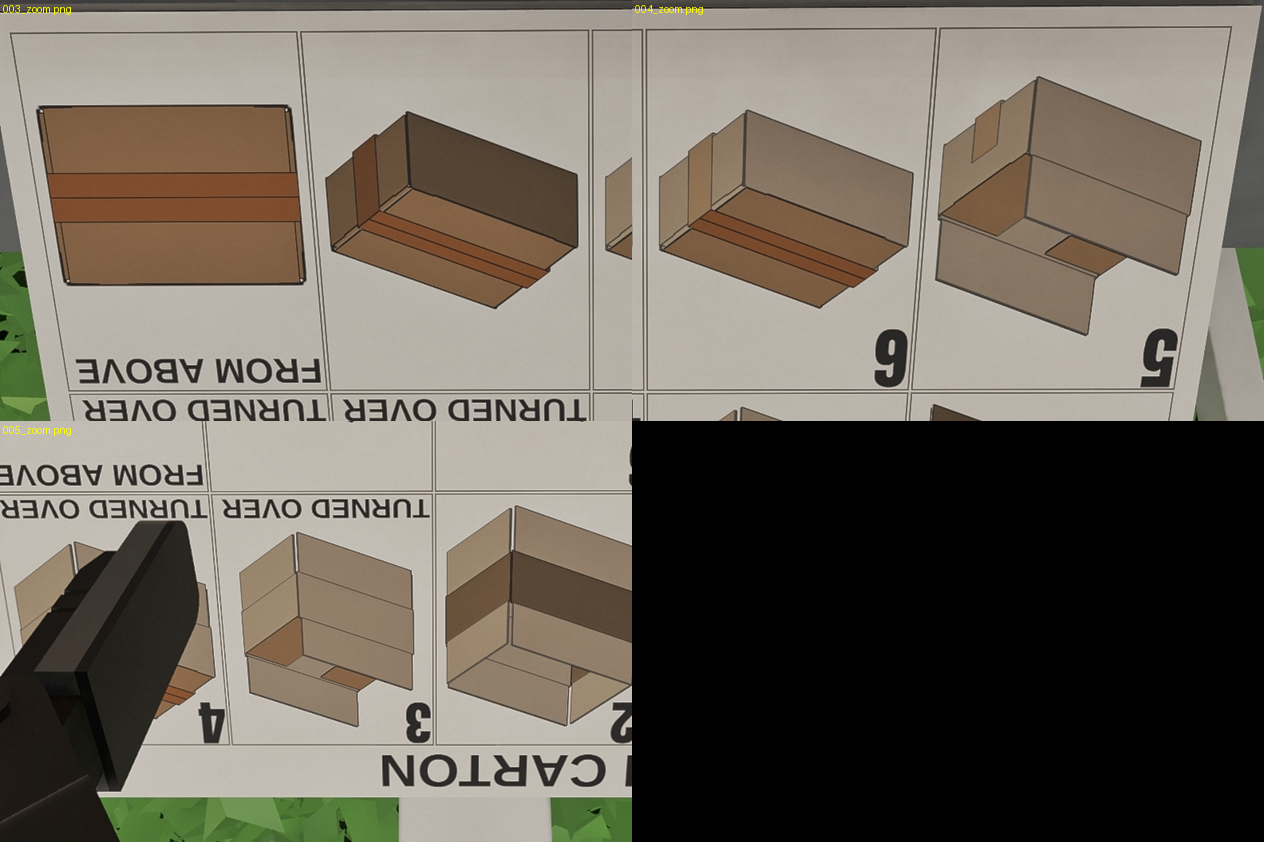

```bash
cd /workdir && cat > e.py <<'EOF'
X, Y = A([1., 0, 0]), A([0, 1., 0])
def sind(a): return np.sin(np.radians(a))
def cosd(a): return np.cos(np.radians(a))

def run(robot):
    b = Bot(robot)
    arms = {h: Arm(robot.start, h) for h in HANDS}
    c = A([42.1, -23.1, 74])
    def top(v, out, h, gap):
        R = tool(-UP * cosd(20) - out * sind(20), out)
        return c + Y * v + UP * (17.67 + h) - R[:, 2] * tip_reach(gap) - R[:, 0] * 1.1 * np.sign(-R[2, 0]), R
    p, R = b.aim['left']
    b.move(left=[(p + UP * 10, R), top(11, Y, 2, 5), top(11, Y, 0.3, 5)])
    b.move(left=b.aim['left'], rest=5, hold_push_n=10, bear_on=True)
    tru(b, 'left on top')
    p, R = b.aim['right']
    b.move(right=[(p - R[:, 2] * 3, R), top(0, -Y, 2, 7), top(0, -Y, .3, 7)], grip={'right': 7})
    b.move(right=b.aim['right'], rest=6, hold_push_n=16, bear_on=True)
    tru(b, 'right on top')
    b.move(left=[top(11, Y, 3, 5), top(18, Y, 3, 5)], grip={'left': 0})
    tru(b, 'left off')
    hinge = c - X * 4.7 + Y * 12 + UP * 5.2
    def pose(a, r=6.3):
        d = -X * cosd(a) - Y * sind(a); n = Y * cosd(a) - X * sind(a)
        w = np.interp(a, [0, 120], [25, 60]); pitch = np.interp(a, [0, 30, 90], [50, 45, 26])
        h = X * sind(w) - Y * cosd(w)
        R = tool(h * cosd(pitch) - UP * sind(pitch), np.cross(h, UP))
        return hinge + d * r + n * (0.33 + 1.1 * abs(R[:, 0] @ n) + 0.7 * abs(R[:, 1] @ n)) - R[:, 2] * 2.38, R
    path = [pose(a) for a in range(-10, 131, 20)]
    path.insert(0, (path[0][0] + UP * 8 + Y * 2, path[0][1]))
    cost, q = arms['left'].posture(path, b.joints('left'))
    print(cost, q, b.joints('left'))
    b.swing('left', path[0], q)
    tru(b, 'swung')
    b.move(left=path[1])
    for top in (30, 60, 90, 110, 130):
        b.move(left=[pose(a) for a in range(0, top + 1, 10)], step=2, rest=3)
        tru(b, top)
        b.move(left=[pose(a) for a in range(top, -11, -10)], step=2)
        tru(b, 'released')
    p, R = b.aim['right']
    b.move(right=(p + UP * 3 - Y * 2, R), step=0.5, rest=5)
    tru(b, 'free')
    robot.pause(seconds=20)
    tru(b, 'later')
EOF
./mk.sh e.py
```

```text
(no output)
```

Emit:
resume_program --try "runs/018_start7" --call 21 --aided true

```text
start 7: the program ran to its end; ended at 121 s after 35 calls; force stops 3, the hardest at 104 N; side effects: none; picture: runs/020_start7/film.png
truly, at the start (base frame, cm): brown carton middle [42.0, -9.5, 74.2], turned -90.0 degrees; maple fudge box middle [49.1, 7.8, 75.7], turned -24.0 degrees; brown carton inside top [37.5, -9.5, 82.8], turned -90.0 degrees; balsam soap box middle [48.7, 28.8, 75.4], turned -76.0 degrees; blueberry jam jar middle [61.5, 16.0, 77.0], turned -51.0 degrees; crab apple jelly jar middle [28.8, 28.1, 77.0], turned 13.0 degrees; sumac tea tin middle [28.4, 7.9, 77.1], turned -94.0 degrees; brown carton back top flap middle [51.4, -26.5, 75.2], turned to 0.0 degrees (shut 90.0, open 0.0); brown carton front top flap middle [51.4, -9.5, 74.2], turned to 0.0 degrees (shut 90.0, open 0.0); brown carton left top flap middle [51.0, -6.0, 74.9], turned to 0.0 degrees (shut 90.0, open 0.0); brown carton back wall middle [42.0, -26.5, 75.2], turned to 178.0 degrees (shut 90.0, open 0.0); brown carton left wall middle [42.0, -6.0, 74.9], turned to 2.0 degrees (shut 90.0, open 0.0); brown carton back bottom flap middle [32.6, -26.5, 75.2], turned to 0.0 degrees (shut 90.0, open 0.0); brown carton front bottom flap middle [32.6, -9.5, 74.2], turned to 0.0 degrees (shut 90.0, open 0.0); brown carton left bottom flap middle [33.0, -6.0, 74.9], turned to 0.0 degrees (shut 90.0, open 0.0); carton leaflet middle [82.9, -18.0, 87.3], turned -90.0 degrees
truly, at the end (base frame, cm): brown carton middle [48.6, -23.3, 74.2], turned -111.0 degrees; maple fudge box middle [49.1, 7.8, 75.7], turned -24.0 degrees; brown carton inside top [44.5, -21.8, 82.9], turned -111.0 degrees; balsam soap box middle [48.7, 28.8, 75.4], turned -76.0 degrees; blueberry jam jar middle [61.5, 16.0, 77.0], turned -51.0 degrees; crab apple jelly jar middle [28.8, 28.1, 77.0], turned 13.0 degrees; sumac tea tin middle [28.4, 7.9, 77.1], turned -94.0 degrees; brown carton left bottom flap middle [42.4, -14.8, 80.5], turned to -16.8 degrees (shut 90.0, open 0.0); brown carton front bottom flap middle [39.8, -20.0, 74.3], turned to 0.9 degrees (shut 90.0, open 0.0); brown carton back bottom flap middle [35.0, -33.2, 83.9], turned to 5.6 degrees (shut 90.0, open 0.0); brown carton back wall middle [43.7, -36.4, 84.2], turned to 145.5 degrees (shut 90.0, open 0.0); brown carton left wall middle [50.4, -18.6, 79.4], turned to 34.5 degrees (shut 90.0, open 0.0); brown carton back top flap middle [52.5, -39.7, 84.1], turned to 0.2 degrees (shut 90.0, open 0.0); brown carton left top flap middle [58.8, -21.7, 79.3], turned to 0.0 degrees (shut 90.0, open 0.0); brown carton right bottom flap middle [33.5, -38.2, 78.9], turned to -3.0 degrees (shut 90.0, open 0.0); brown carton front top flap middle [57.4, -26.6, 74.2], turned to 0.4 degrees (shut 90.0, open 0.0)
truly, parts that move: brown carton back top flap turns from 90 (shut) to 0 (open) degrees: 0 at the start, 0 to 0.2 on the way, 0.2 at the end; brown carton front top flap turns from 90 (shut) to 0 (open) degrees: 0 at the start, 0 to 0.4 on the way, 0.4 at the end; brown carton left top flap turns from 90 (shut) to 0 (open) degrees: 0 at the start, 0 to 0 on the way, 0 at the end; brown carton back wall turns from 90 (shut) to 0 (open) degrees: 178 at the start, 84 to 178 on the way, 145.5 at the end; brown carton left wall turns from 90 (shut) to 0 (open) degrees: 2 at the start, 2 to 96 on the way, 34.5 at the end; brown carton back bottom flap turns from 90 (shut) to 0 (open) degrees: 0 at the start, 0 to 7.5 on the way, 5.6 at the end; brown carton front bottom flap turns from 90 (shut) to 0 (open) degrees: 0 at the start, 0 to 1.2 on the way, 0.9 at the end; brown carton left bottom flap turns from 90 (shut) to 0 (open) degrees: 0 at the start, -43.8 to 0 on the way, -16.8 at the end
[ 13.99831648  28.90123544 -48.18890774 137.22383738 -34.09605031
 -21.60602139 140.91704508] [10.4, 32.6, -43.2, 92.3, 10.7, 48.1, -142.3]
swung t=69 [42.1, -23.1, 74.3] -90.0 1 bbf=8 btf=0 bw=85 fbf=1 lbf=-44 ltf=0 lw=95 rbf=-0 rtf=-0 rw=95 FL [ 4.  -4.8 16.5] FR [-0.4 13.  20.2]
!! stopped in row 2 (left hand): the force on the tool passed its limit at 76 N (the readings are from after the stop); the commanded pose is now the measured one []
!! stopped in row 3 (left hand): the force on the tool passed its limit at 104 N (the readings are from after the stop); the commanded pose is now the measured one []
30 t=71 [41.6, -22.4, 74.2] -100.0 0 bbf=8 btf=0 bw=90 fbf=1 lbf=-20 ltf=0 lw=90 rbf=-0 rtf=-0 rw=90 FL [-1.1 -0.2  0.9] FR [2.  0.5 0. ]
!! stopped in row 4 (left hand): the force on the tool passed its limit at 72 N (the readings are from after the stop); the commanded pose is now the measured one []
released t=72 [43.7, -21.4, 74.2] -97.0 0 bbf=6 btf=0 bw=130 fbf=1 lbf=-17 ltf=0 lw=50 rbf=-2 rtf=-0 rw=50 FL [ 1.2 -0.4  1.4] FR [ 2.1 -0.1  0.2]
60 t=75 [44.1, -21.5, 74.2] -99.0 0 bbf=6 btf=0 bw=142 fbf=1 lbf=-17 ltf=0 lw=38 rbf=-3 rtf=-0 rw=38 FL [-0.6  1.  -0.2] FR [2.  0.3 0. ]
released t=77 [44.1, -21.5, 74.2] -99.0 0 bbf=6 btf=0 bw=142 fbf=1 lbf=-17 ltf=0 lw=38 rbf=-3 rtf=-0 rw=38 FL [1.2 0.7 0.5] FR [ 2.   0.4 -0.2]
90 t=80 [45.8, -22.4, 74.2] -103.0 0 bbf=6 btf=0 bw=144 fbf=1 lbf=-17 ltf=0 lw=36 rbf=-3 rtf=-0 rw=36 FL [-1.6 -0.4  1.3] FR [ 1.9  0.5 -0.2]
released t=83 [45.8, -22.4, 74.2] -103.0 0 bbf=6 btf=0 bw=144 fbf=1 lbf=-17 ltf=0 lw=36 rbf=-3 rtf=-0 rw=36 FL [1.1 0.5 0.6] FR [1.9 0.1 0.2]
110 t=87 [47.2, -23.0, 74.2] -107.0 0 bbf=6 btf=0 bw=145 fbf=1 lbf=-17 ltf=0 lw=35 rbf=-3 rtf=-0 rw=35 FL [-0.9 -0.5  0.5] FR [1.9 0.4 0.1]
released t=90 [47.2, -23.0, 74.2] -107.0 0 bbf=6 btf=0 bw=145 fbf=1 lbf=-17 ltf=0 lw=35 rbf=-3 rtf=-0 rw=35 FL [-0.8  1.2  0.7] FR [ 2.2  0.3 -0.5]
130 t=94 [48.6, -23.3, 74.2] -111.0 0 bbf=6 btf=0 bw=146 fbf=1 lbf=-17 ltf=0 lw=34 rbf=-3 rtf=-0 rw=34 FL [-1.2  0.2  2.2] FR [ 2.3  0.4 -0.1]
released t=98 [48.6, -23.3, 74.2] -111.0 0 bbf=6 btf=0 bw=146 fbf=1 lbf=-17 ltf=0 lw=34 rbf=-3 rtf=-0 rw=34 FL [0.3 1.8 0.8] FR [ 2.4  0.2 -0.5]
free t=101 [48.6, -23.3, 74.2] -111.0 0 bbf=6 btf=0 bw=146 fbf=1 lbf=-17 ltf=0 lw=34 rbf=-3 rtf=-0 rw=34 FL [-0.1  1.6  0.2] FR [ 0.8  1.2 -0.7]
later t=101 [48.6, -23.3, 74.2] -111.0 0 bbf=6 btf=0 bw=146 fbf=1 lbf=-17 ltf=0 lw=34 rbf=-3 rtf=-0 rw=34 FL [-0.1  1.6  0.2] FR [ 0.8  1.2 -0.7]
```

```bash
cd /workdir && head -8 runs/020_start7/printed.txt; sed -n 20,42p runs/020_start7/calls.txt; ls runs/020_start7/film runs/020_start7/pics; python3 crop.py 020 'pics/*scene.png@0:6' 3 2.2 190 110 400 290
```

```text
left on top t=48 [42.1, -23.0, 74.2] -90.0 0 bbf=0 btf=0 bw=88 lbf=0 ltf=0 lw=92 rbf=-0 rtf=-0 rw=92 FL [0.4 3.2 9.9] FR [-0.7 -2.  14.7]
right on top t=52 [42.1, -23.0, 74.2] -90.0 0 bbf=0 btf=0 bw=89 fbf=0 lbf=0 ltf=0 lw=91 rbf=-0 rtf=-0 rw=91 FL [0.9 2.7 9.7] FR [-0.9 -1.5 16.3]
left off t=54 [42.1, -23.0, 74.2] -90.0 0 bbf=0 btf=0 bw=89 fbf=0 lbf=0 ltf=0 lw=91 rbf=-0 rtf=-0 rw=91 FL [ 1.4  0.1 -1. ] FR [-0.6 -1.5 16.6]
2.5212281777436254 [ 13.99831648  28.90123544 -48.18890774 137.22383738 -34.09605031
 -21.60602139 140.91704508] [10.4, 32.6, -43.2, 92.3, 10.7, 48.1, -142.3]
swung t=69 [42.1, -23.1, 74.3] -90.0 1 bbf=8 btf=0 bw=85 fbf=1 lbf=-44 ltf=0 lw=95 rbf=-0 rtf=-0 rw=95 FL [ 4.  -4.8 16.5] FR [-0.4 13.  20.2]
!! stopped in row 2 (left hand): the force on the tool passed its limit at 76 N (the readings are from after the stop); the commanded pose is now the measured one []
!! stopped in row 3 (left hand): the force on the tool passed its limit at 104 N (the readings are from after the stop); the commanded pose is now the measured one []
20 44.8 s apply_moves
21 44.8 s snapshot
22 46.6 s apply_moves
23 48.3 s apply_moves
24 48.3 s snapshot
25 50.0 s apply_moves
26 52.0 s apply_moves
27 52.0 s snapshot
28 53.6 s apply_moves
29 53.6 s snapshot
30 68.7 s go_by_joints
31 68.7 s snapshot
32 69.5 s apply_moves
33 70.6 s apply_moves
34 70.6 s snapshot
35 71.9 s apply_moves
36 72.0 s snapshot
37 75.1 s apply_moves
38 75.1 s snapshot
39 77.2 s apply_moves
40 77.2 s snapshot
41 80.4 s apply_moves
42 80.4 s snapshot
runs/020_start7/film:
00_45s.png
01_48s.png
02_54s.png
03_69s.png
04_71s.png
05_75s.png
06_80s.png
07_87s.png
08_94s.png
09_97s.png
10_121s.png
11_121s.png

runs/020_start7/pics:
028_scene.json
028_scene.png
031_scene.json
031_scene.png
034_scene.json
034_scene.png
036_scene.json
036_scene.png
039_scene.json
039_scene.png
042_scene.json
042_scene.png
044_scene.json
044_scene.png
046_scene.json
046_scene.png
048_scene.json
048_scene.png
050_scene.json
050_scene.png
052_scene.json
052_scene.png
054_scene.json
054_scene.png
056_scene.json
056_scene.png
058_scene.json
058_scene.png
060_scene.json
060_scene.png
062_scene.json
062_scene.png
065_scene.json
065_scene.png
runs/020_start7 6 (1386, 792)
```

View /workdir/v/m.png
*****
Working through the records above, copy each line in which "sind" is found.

def sind(a): return np.sin(np.radians(a))
        R = tool(-UP * cosd(20) - out * sind(20), out)
        d = -X * cosd(a) - Y * sind(a); n = Y * cosd(a) - X * sind(a)
        h = X * sind(w) - Y * cosd(w)
        R = tool(h * cosd(pitch) - UP * sind(pitch), np.cross(h, UP))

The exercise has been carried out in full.